Tuğ
Le Tuğ est l'étendard sacré des dirigeants turcs, composé d'une hampe surmontée de queues de cheval ou de yak, symbole suprême du pouvoir et de la légitimité royale.
Le nombre de queues de cheval sur le tuğ indiquait le rang du porteur : les khagans en avaient neuf (le nombre le plus sacré), les khans subordonnés en avaient moins. Posséder un tuğ était un privilège accordé uniquement par le souverain suprême, et sa perte au combat était un déshonneur majeur.

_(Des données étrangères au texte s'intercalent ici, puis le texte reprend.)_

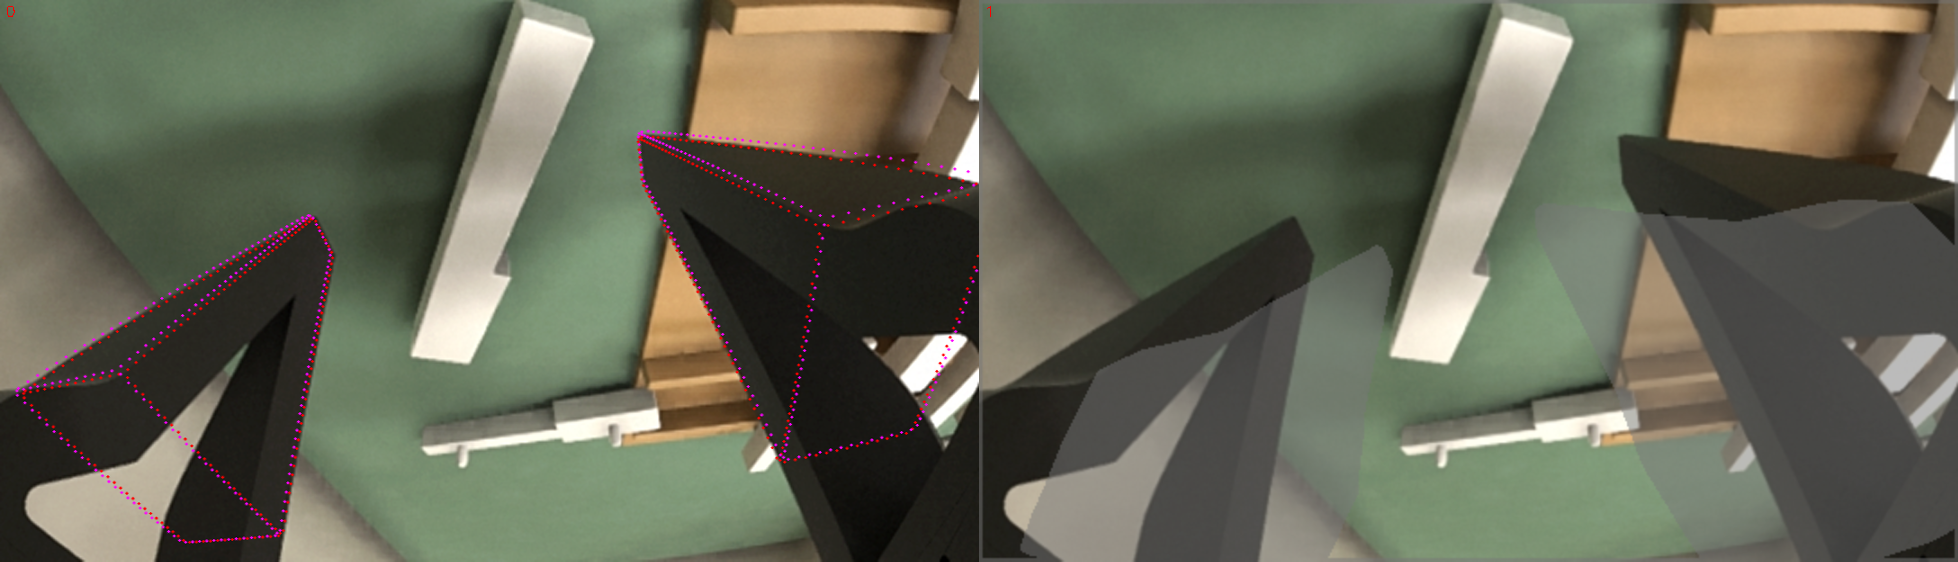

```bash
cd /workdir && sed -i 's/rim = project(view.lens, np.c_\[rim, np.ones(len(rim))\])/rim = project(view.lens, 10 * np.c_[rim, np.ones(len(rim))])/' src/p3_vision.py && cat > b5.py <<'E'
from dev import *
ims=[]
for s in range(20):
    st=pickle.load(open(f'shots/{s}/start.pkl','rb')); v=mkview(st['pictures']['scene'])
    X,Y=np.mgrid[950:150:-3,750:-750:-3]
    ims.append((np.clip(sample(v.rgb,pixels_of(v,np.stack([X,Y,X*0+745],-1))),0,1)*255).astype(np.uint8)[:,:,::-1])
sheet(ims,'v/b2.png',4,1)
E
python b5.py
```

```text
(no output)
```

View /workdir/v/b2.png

Le tuğ avait une dimension spirituelle profonde. On croyait qu'il était habité par l'esprit de l'ancêtre du clan et protégé par Tengri. Avant les batailles, des rituels étaient pratiqués autour du tuğ pour invoquer la protection divine et la victoire.

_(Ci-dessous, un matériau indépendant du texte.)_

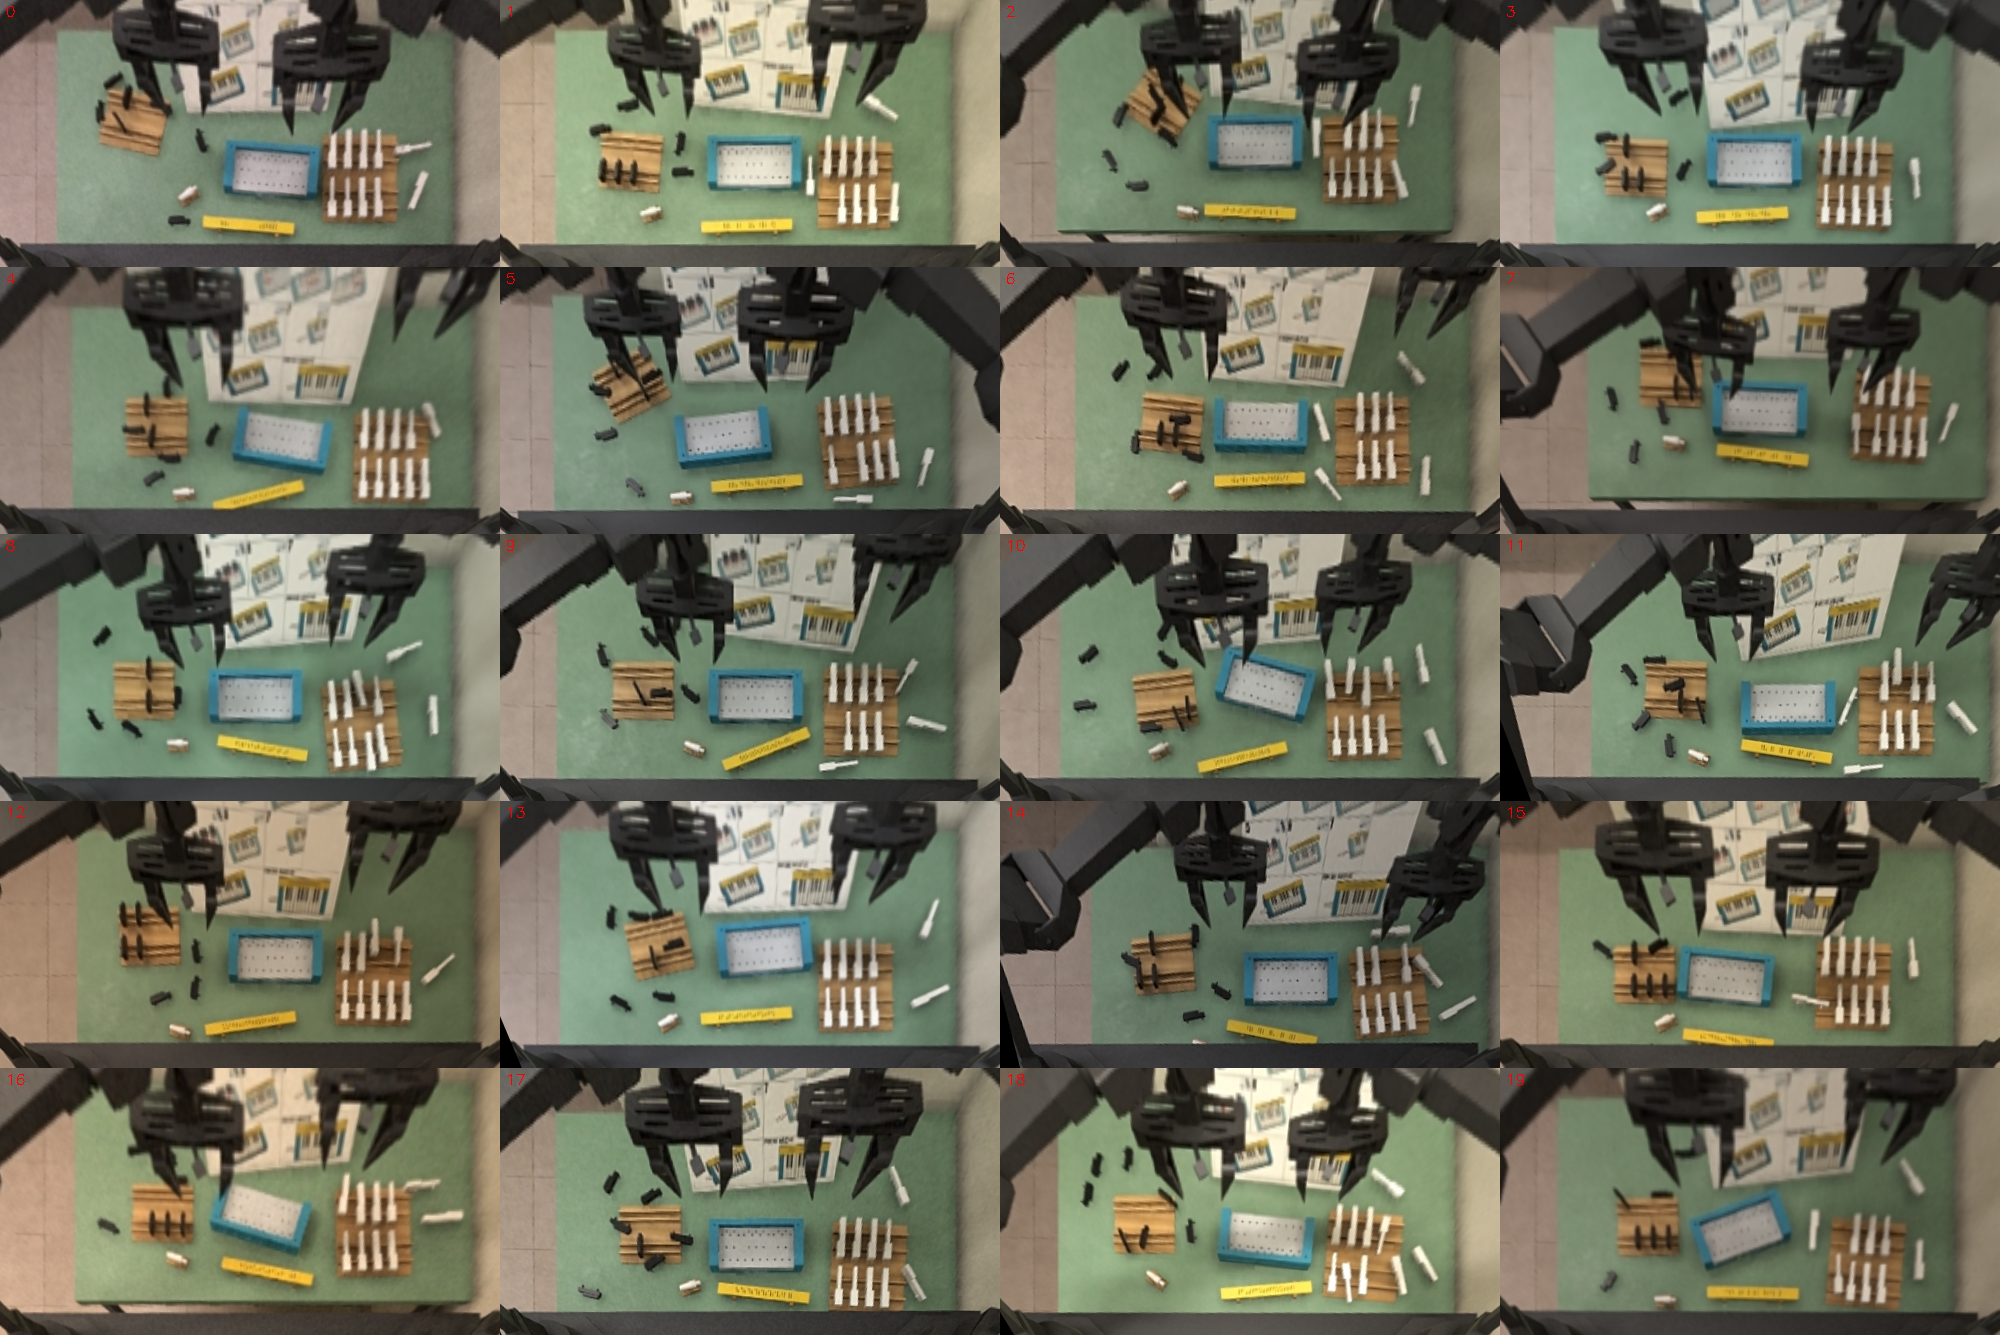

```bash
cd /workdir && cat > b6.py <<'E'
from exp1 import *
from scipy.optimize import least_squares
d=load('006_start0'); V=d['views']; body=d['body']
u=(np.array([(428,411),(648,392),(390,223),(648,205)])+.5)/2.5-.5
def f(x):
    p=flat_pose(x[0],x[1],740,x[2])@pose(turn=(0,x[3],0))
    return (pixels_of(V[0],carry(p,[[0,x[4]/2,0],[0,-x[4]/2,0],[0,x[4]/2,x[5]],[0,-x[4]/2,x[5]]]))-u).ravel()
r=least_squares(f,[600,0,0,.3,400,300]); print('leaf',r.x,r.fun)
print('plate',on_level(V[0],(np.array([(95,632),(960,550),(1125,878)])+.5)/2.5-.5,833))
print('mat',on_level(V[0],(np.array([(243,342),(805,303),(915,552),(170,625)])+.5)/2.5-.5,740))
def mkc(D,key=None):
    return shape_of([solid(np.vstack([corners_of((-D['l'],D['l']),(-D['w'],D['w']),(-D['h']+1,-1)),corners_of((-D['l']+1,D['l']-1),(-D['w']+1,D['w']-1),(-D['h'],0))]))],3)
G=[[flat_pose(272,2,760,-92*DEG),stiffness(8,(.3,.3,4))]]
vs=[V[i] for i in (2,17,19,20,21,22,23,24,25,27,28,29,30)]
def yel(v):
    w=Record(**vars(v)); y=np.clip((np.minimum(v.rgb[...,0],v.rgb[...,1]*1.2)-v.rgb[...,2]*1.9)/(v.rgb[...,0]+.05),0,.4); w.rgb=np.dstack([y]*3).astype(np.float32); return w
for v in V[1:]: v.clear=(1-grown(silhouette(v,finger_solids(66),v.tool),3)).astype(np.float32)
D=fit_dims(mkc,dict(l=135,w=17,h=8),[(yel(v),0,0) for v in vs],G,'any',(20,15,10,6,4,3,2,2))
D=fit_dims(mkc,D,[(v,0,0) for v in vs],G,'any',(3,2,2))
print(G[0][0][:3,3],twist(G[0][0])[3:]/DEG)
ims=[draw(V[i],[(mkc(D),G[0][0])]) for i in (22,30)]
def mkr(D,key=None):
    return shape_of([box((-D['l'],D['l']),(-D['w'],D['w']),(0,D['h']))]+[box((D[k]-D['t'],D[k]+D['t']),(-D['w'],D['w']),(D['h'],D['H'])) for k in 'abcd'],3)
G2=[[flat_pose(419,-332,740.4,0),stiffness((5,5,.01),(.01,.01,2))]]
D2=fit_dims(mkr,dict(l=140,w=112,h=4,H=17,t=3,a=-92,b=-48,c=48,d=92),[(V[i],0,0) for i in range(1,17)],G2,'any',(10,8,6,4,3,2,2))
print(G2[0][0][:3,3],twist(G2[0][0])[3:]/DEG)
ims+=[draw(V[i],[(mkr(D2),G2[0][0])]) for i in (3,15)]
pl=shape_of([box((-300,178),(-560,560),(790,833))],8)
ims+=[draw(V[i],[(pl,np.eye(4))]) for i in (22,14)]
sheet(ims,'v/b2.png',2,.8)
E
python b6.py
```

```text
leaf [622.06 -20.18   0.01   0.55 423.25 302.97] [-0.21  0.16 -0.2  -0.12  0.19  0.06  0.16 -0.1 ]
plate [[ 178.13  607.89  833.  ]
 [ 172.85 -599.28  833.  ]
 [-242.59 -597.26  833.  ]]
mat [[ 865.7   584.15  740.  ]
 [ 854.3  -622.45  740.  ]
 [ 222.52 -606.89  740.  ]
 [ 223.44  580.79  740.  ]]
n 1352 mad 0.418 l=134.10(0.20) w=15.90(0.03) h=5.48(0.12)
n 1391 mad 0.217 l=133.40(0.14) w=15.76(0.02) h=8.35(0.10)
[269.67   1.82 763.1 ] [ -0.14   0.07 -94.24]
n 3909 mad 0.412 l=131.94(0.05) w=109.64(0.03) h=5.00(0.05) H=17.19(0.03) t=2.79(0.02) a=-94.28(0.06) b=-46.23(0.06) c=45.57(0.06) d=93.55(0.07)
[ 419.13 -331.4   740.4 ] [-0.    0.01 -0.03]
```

Cette tradition s'est perpétuée dans l'Empire ottoman, où le tuğ (en turc ottoman) marquait le début des campagnes militaires. Le Sultan envoyait ses tuğs devant l'armée, et leur nombre indiquait l'importance de l'expédition. Le tuğ ottoman était composé de queues de cheval attachées à un globe doré.
Étymologie
Du proto-turc *tuγ, signifiant "étendard, bannière". Le terme est présent dans toutes les langues turciques et a été emprunté par le mongol.